Peptide Reconstitution Calculator

Enter what is in the vial, how much bacteriostatic water you added, and your dose. The tool returns the exact volume to draw, in insulin-syringe units, and handles milligrams as well as IU for growth hormone.

Draw to

10 units

= 0.1 mL on a 100-unit syringe

Concentration
2.5 mg/mL
value
2,500 mcg/mL
Doses per vial
20
050100 units

5 mg in 2 mL = 2.5 mg/mL. For a 250 mcg dose, draw 10 units (0.1 mL) on a 100-unit syringe. 20 doses per vial.

This tool does arithmetic on the numbers you enter. It is educational reference material, not medical advice, a dosing recommendation, or an endorsement of any compound. Many research peptides are prescription-only or investigational and are not approved for human use. Its output is only as accurate as the vial’s actual labelled content, which is why an independently verifiable certificate of analysis matters.

How the calculation works

Reconstitution is one division problem repeated three times. First, concentration: the amount of peptide in the vial divided by the volume of bacteriostatic water you add. A 5 mg vial in 2 mL of water is 2.5 mg/mL, or 2,500 mcg/mL. Adding more water does not change how much peptide you have; it only spreads the same peptide through more liquid, which lowers the concentration and raises the volume you draw for a given dose.

Second, the draw: your dose divided by the concentration gives the volume to pull into the syringe. A 250 mcg dose at 2,500 mcg/mL is 0.1 mL. Third, syringe units: an insulin syringe is marked in units, not millilitres, and on a U-100 syringe 1 mL is 100 units, so 0.1 mL is 10 units. The calculator does all three steps and shows the unit mark to draw to.

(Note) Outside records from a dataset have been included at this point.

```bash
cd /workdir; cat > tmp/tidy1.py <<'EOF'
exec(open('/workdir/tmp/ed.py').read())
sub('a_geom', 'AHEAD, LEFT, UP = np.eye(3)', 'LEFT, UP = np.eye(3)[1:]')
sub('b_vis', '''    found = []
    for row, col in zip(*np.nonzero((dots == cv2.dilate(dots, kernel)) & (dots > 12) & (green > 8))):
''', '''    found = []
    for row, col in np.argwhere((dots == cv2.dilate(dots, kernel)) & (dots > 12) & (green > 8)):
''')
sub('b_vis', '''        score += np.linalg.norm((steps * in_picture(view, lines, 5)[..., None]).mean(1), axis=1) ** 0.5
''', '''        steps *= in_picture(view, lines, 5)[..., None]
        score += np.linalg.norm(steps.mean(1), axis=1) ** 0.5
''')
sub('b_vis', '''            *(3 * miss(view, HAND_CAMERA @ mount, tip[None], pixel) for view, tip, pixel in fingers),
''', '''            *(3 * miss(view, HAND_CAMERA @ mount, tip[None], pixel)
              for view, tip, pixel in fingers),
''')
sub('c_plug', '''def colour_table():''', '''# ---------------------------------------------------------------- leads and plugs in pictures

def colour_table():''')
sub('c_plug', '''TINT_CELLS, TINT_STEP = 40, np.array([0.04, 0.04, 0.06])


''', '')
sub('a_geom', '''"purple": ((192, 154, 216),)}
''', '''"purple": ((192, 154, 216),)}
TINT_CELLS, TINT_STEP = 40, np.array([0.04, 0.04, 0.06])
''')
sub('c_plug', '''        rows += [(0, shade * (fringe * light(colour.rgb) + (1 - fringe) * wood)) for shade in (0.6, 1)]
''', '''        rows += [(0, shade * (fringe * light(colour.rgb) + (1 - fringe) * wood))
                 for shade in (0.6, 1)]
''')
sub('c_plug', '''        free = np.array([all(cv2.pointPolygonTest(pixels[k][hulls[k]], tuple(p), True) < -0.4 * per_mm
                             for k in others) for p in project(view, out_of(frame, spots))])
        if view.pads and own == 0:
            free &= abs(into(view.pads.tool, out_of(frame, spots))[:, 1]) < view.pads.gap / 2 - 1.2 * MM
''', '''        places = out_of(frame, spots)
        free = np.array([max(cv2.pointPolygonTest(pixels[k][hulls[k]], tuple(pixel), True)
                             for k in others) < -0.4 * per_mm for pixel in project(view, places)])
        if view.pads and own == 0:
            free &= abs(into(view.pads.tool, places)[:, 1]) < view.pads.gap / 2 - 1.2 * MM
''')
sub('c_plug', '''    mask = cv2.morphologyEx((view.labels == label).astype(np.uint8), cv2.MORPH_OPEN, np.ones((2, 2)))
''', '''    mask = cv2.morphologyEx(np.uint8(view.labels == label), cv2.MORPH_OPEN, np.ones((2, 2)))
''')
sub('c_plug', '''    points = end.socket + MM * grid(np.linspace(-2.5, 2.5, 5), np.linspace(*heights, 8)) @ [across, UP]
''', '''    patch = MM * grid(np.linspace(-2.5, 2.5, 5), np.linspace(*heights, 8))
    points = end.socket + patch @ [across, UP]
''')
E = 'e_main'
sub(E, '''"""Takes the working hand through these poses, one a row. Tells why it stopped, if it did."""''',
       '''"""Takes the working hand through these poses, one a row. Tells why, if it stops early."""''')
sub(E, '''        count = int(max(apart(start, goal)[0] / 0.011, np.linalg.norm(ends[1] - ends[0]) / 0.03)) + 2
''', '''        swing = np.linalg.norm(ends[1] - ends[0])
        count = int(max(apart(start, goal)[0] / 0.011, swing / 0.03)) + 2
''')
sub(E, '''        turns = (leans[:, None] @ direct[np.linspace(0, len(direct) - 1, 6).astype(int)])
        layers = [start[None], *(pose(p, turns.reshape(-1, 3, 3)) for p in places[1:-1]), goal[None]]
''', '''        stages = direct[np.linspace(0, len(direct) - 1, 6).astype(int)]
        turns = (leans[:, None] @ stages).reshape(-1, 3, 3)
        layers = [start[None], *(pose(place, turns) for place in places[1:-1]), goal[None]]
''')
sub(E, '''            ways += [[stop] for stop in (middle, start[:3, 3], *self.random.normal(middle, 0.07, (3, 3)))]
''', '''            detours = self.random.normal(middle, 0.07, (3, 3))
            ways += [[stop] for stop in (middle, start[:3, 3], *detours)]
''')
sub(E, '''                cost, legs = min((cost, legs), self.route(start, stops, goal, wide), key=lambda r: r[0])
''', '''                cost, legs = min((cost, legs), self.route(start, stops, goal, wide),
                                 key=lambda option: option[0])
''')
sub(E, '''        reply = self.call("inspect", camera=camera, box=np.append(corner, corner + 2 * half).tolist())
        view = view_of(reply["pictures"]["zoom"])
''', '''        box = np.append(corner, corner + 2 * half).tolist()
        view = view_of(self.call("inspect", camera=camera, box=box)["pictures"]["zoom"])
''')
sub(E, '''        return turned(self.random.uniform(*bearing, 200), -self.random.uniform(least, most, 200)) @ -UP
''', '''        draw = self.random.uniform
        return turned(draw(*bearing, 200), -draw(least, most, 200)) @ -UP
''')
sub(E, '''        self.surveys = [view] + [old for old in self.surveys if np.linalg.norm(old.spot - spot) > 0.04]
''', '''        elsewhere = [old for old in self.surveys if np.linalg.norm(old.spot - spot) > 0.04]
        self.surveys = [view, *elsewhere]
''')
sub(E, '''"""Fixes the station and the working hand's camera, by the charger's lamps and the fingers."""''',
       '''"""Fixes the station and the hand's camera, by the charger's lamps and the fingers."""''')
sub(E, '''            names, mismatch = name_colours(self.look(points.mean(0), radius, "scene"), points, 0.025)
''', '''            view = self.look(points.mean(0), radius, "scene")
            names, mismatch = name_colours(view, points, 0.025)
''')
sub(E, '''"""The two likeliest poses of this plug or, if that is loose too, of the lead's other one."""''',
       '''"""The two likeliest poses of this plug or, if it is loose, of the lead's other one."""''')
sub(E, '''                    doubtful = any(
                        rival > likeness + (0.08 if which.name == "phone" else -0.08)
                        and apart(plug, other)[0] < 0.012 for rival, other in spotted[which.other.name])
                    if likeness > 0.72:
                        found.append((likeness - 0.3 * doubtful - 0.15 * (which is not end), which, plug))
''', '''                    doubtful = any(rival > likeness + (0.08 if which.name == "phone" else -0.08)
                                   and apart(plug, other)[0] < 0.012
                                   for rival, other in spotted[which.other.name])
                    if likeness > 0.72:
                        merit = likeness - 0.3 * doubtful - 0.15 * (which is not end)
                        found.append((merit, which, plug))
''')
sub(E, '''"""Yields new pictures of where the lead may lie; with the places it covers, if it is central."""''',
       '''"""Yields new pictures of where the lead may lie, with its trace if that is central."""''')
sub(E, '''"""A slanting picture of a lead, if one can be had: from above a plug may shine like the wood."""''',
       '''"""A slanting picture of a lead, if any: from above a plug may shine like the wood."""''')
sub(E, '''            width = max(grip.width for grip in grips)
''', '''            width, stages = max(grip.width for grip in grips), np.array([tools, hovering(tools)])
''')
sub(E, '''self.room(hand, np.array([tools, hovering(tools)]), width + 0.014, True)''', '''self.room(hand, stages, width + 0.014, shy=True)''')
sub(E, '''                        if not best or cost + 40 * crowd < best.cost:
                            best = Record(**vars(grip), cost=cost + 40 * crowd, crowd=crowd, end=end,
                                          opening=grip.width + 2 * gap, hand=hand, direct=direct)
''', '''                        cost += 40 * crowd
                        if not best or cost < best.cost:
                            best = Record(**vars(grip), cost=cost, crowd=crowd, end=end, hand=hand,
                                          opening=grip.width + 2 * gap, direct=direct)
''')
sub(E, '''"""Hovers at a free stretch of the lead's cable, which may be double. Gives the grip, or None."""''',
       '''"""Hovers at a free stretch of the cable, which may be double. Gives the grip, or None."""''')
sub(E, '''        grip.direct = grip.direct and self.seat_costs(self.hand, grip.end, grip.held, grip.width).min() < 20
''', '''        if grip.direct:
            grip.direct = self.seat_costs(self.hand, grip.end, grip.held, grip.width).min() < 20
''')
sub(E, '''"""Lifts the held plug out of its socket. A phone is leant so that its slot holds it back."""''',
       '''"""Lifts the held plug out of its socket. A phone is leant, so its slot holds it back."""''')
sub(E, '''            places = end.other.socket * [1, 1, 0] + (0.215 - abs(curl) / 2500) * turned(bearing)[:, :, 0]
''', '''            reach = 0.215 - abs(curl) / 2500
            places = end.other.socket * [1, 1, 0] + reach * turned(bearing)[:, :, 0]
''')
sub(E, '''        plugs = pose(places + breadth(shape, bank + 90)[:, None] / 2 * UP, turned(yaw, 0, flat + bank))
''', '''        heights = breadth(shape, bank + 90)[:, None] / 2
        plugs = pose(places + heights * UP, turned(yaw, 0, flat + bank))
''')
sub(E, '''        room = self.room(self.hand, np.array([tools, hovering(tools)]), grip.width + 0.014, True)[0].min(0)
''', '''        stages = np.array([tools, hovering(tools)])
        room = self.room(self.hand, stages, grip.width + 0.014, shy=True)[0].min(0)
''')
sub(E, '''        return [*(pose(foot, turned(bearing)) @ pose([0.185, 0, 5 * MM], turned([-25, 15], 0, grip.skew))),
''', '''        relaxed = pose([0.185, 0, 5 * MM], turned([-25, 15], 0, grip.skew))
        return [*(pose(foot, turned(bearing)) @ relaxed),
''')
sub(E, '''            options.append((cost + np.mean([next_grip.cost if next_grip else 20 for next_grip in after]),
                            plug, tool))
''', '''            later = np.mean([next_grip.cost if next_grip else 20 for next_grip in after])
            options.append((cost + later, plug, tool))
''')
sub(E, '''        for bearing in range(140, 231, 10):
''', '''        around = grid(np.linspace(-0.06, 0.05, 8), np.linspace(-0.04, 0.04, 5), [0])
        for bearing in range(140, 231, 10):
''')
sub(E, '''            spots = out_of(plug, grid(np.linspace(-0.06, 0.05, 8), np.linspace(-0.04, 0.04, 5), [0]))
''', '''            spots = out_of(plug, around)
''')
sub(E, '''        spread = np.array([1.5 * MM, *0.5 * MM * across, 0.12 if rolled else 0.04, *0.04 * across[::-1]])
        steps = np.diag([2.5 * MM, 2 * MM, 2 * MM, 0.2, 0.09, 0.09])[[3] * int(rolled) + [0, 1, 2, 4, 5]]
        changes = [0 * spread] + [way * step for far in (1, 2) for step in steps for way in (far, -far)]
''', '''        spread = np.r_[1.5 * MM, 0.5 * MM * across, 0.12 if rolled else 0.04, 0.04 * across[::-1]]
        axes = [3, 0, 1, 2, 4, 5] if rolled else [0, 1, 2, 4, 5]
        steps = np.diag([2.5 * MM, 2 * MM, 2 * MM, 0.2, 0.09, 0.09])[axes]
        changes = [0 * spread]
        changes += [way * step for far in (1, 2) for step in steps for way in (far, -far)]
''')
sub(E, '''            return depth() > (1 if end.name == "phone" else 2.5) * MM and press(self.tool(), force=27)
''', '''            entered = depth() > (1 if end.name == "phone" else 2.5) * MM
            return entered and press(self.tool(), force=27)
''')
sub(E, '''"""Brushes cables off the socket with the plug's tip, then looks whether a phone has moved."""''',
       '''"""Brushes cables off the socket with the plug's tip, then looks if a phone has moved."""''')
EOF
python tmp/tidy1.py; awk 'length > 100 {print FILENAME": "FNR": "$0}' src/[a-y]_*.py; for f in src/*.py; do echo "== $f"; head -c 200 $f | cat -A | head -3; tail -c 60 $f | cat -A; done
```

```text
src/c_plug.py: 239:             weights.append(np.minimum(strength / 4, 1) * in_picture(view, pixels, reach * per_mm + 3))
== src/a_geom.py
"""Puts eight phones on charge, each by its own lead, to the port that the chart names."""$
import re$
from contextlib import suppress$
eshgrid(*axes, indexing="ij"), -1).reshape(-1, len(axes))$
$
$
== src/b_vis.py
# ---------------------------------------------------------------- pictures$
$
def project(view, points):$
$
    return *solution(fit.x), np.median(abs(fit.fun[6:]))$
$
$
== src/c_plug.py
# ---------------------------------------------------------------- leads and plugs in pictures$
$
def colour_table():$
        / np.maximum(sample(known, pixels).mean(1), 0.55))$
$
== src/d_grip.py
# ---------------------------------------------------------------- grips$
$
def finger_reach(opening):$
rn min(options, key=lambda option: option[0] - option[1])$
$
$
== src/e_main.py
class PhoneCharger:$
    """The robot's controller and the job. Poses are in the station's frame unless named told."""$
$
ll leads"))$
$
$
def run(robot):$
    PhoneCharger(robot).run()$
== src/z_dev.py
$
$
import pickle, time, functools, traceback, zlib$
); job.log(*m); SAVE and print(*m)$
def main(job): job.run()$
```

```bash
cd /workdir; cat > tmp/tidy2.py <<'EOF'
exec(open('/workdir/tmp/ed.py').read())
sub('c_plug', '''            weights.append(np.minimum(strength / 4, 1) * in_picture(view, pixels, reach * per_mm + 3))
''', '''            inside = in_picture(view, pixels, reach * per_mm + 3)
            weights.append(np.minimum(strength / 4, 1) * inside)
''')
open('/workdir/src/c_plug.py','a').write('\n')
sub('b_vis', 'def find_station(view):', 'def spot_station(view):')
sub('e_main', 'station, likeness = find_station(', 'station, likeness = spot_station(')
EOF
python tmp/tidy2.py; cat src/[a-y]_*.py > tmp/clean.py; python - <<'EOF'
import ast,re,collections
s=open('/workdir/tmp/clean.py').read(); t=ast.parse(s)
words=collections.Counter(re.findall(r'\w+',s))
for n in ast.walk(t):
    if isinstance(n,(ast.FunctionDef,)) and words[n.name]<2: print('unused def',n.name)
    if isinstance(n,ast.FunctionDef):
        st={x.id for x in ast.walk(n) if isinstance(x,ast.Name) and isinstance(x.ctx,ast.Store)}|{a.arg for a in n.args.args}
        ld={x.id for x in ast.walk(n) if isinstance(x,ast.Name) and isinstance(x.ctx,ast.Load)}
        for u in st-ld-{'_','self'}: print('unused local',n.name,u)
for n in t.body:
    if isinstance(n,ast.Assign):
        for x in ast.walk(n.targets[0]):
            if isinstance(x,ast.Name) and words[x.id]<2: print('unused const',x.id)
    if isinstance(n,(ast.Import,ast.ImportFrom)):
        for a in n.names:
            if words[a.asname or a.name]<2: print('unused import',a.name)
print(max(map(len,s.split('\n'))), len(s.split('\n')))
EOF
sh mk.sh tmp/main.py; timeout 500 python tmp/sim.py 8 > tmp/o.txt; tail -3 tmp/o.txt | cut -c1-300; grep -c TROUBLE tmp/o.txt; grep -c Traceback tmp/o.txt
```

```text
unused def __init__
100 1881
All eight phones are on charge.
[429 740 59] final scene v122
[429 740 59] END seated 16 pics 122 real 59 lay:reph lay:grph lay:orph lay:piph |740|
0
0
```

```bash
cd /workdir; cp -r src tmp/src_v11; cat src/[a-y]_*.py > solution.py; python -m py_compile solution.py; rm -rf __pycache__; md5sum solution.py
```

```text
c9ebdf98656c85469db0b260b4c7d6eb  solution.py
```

Milligrams and IU (growth hormone)

Growth hormone is usually dosed in international units (IU) rather than milligrams. Recombinant human growth hormone (somatropin) is standardised at roughly 3 IU per milligram, so a 10 mg vial holds about 30 IU. The calculator converts between the two using that factor, which you can adjust, so you can enter the vial in milligrams and your dose in IU (or the reverse) and still get the correct draw. HCG is also supplied and dosed in IU and works the same way.

Reading the result

Draw to the unit mark shown. If the volume needed is larger than a single syringe holds, the tool says so; the fix is to reconstitute with more water next time, which lowers the concentration and puts the dose within one syringe. The “doses per vial” figure is the whole number of doses the vial yields at your chosen dose, useful for planning and for sanity-checking that the concentration is sensible.

Two companion references cover the inputs in depth: how the diluent itself affects quality in bacteriostatic water, sterility, and reconstitution, and how a reconstituted peptide holds up over time in peptide stability, storage, and shelf life. The number the calculator returns is only meaningful if the vial actually contains what the label says, which is what a certificate of analysis is for.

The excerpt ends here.